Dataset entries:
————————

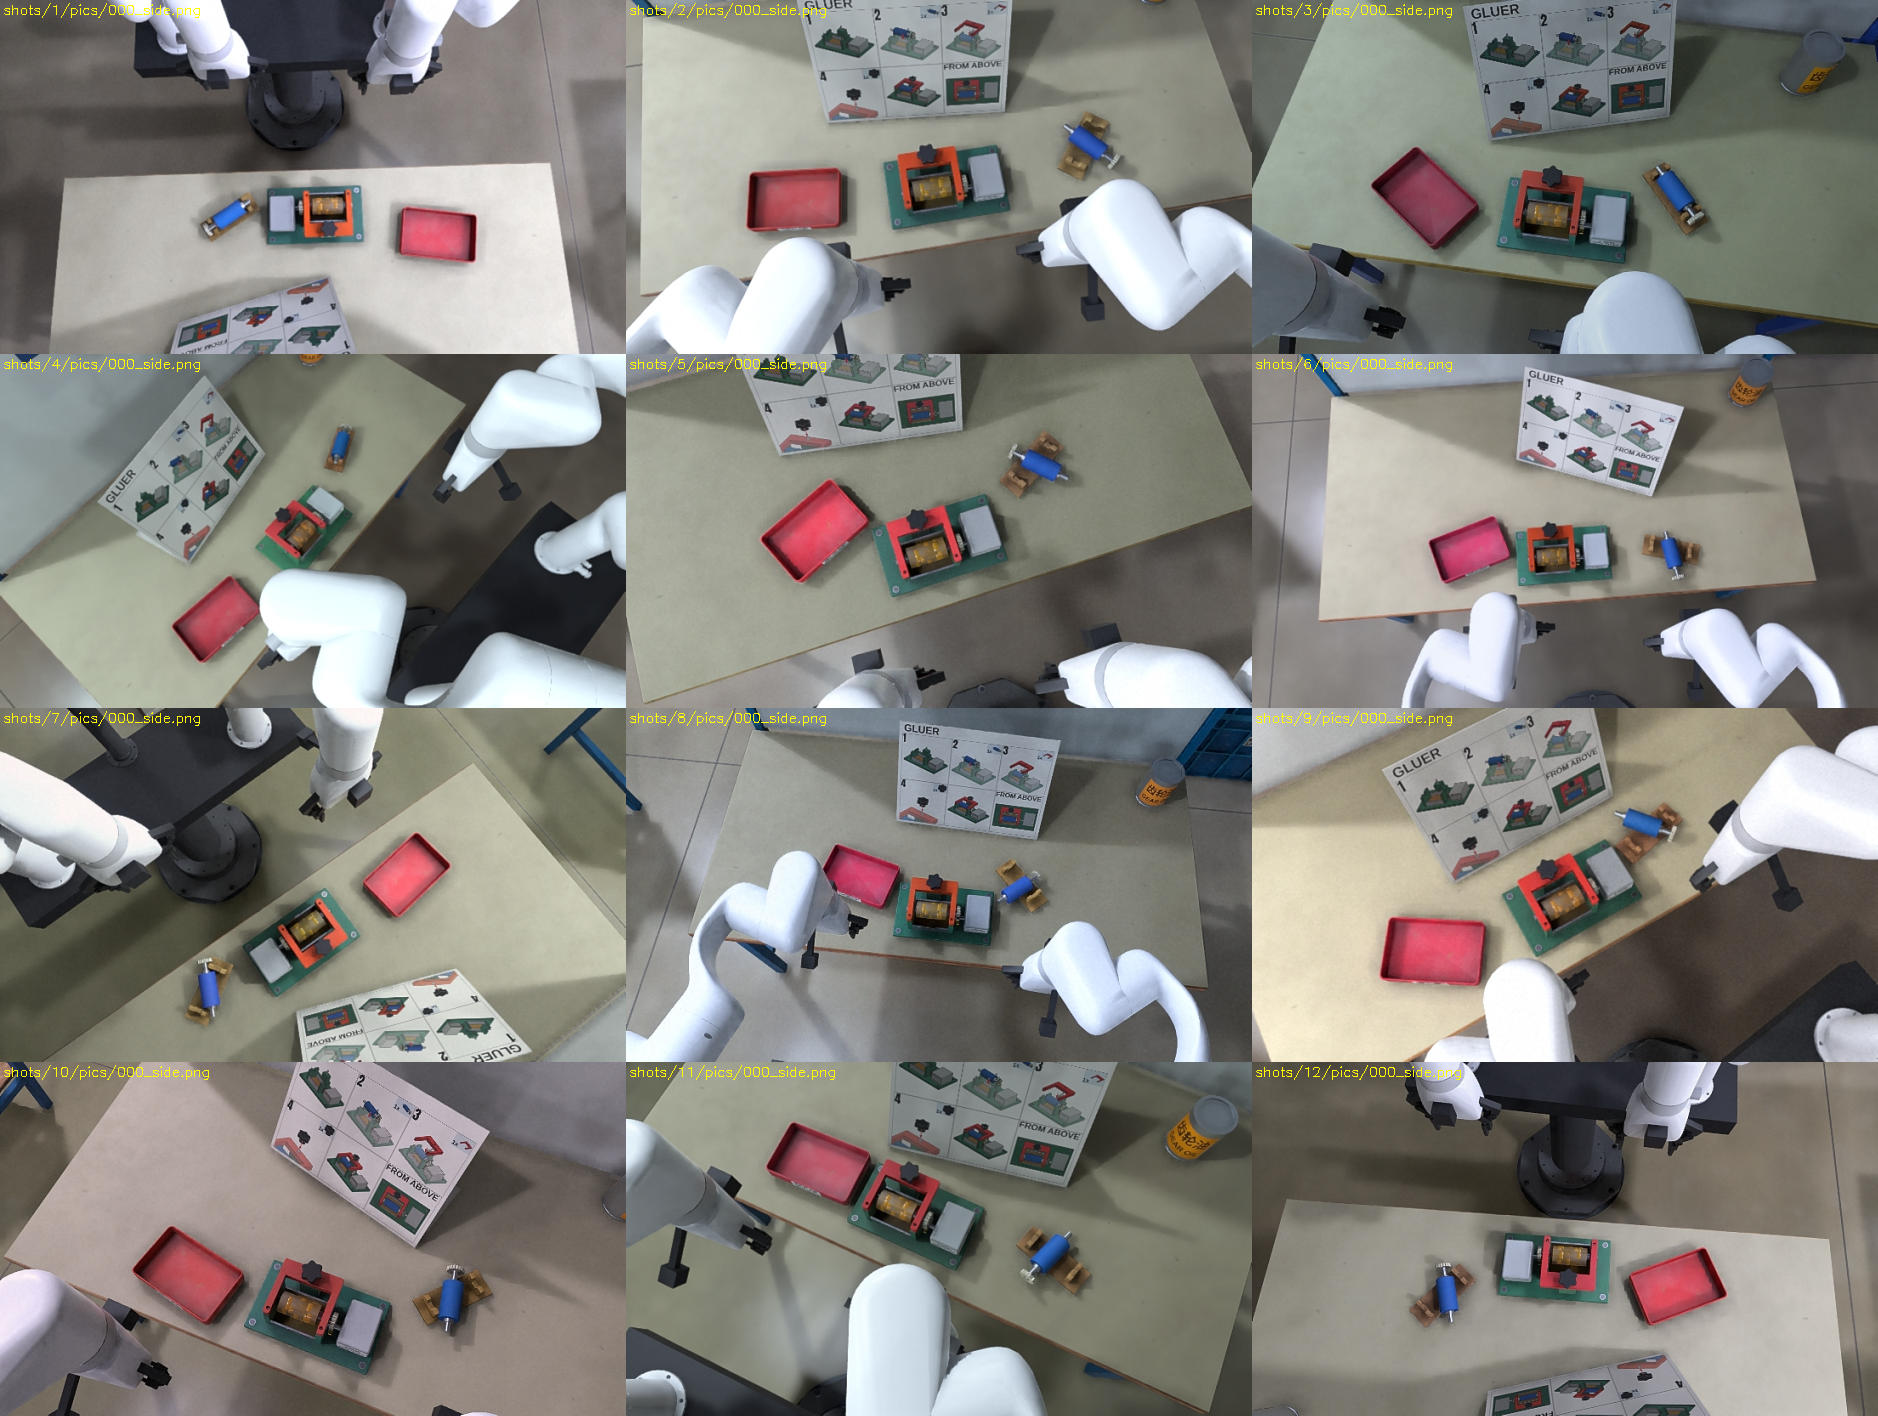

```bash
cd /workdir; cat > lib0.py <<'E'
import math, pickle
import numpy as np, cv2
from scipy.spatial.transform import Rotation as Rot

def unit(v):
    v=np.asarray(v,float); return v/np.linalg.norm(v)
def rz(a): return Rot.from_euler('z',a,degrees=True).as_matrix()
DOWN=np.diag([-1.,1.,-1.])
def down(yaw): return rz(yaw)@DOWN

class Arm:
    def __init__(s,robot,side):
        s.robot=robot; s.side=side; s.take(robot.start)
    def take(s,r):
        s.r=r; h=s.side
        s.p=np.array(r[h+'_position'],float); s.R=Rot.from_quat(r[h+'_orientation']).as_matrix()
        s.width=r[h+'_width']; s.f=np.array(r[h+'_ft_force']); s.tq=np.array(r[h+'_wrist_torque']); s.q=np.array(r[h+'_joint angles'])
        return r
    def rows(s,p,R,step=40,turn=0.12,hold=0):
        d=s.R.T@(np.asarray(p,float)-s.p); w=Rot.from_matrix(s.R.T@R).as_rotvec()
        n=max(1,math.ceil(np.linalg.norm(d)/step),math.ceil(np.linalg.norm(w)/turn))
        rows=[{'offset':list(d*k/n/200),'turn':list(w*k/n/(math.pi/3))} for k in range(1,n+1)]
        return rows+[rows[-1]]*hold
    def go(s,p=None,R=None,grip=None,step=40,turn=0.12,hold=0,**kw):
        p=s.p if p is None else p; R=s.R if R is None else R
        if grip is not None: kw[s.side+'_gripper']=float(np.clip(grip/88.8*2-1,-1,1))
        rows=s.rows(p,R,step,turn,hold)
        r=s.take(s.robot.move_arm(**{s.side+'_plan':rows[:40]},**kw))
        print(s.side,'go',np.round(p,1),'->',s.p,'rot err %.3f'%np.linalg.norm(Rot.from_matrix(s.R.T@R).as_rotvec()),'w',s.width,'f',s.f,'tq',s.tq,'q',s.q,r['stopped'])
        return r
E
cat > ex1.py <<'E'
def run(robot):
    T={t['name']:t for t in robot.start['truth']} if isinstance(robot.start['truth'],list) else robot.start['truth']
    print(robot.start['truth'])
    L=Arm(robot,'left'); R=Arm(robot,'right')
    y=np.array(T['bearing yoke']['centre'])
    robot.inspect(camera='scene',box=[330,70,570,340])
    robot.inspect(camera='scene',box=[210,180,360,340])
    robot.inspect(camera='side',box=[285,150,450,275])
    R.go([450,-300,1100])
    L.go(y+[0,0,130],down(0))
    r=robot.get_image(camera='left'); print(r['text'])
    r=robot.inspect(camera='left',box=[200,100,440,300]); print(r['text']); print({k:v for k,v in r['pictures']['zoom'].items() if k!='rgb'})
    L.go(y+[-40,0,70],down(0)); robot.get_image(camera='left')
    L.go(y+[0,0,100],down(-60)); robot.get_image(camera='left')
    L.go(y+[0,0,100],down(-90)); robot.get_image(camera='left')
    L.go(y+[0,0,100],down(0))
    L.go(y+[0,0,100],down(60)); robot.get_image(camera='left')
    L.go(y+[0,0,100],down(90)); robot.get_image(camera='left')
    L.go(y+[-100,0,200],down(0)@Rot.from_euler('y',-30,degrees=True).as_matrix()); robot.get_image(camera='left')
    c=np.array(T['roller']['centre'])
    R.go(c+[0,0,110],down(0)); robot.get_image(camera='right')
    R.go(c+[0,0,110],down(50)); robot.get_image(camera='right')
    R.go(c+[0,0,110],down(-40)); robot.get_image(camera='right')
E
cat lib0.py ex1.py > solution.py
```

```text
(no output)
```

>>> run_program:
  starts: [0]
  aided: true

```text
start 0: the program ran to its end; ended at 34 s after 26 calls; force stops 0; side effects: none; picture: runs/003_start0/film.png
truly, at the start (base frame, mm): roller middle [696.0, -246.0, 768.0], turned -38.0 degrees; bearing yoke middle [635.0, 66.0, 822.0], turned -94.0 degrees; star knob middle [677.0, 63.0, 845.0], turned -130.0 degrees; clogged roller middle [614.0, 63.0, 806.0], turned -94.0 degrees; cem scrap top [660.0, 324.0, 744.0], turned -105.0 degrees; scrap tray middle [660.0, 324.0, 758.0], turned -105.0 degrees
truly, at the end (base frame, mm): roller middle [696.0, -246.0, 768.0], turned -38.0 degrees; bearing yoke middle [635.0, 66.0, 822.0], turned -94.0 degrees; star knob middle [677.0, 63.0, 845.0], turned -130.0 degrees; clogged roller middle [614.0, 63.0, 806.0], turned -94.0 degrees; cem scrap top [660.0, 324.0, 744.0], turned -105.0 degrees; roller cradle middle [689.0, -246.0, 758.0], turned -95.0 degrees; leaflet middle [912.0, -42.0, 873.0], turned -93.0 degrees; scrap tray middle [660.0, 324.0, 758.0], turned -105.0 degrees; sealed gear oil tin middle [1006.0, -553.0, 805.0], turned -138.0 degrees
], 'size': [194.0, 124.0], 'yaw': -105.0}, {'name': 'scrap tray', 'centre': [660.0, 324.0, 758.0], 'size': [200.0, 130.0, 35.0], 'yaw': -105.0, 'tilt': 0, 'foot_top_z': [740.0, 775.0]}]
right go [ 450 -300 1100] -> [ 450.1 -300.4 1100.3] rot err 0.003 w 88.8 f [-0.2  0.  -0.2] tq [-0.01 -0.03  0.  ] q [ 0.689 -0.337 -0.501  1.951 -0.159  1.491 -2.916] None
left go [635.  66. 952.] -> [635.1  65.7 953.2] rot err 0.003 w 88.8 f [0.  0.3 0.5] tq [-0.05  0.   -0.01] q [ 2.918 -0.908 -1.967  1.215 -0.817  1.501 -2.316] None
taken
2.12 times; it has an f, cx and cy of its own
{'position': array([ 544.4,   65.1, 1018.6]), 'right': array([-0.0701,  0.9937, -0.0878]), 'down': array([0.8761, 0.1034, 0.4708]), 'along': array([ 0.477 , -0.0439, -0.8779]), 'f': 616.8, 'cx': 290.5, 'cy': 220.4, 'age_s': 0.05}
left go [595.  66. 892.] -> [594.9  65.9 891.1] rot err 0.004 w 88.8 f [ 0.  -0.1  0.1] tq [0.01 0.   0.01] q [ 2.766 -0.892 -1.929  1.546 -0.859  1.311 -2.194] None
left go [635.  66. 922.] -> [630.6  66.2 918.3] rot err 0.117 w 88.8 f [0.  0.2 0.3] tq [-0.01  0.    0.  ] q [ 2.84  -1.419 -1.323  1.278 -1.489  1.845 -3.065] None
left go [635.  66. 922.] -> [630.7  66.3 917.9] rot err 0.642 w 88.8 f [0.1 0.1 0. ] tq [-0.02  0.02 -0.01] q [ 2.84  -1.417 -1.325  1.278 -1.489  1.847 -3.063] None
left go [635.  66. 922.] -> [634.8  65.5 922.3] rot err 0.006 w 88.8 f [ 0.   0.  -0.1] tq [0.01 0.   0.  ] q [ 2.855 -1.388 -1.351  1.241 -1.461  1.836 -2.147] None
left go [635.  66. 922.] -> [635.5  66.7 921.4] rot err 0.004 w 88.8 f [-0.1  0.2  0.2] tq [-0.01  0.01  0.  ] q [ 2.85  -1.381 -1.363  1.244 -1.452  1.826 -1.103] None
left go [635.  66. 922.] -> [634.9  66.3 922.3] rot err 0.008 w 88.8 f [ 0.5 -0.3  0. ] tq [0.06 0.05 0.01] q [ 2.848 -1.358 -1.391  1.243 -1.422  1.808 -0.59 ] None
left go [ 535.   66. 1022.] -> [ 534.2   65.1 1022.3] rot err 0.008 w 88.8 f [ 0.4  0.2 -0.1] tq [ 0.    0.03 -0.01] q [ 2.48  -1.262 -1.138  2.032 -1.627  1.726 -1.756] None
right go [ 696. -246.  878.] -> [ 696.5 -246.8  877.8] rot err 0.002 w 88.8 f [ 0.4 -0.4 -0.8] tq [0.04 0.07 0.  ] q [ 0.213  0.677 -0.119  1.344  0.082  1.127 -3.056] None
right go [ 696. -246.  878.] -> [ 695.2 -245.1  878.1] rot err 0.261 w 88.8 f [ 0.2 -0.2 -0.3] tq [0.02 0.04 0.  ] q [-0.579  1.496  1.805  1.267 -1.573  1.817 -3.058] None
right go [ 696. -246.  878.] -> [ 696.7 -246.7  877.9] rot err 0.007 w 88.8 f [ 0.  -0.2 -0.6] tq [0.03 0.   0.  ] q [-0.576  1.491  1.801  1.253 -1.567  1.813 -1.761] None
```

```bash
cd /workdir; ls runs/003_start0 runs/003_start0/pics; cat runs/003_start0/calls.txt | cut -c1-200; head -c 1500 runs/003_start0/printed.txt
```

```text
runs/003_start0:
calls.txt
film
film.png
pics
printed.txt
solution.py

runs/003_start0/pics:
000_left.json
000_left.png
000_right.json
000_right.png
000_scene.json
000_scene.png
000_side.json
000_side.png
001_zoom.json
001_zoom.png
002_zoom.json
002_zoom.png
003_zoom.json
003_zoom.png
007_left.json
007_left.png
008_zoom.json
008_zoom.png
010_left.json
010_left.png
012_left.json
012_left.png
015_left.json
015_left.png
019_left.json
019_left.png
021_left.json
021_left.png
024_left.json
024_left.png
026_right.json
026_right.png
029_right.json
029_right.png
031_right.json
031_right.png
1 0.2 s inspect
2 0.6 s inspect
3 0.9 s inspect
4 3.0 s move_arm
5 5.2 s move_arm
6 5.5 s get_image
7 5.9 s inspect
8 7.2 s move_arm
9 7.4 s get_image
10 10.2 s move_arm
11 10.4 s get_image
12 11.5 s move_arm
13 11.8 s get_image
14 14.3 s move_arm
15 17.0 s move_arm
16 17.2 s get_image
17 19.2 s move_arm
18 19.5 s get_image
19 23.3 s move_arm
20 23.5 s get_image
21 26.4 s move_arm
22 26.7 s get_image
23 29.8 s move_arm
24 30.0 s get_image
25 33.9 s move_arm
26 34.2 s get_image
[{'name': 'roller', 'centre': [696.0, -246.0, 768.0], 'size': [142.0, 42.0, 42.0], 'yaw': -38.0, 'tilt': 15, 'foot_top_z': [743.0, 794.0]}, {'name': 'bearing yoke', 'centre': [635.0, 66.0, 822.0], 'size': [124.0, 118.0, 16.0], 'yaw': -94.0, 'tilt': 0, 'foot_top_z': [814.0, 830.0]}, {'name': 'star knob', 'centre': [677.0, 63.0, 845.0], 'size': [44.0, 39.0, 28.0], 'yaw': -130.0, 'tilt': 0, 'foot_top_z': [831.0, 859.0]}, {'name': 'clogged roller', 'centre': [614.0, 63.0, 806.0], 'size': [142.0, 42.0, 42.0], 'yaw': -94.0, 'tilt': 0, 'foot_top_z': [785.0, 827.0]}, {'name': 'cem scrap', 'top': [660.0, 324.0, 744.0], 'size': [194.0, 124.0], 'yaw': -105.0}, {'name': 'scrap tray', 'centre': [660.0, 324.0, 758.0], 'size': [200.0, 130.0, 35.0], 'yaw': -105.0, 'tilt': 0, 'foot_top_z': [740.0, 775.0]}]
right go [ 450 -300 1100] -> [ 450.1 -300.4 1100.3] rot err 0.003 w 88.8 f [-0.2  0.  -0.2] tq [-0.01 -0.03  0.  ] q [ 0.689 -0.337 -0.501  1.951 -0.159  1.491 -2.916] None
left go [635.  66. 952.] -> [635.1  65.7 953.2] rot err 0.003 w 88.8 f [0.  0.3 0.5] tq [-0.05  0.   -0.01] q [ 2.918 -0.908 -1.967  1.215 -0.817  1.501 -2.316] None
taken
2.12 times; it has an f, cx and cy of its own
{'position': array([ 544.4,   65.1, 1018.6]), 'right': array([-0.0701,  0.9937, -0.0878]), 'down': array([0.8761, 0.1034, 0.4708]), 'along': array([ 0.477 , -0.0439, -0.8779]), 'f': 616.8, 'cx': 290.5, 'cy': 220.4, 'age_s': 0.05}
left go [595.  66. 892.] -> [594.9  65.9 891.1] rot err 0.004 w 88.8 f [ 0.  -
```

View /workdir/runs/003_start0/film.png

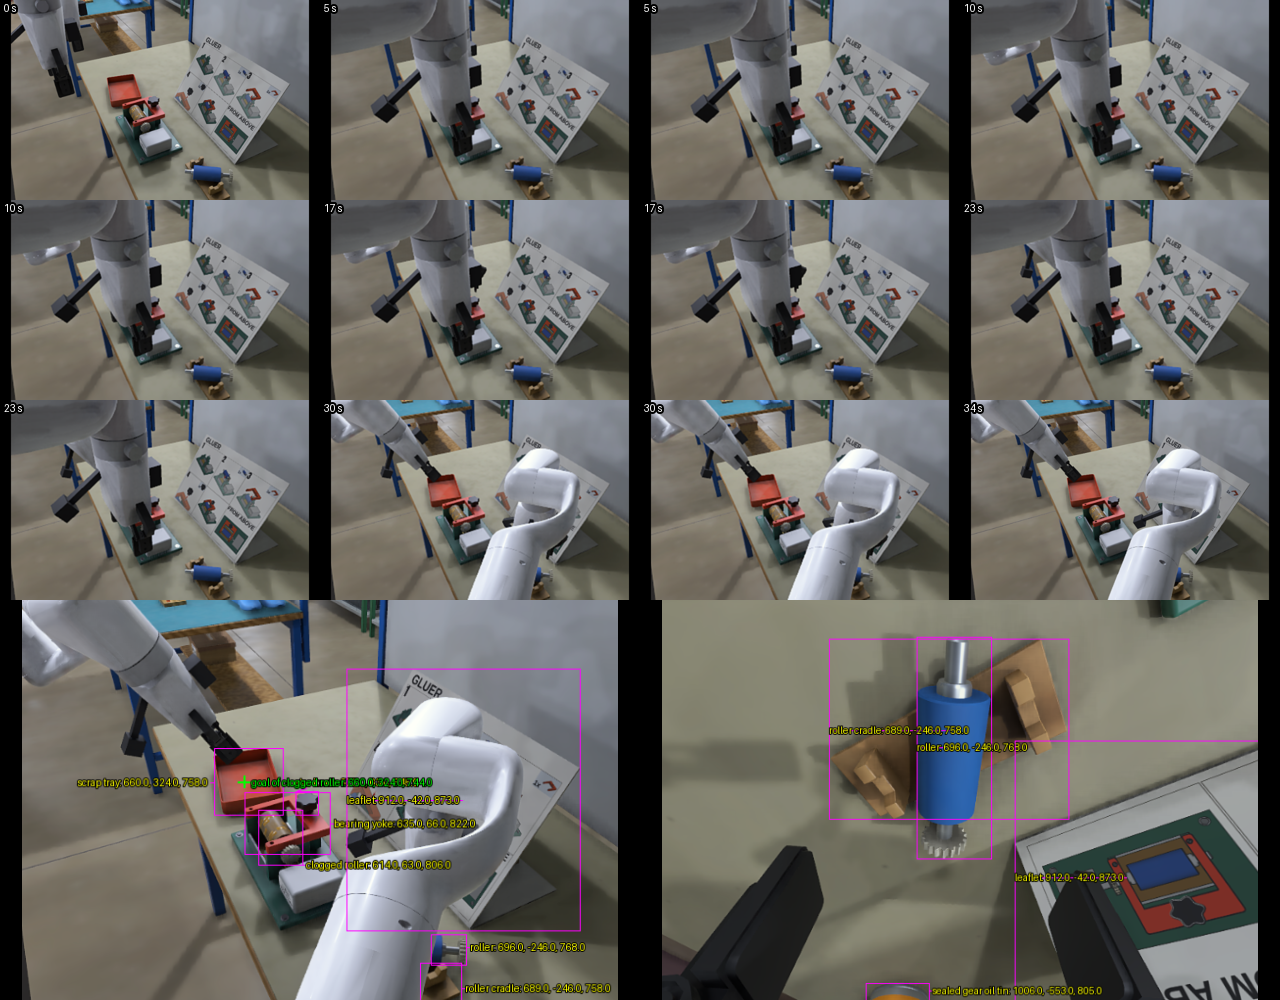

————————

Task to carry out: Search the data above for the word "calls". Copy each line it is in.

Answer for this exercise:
start 0: the program ran to its end; ended at 34 s after 26 calls; force stops 0; side effects: none; picture: runs/003_start0/film.png
cd /workdir; ls runs/003_start0 runs/003_start0/pics; cat runs/003_start0/calls.txt | cut -c1-200; head -c 1500 runs/003_start0/printed.txt
calls.txt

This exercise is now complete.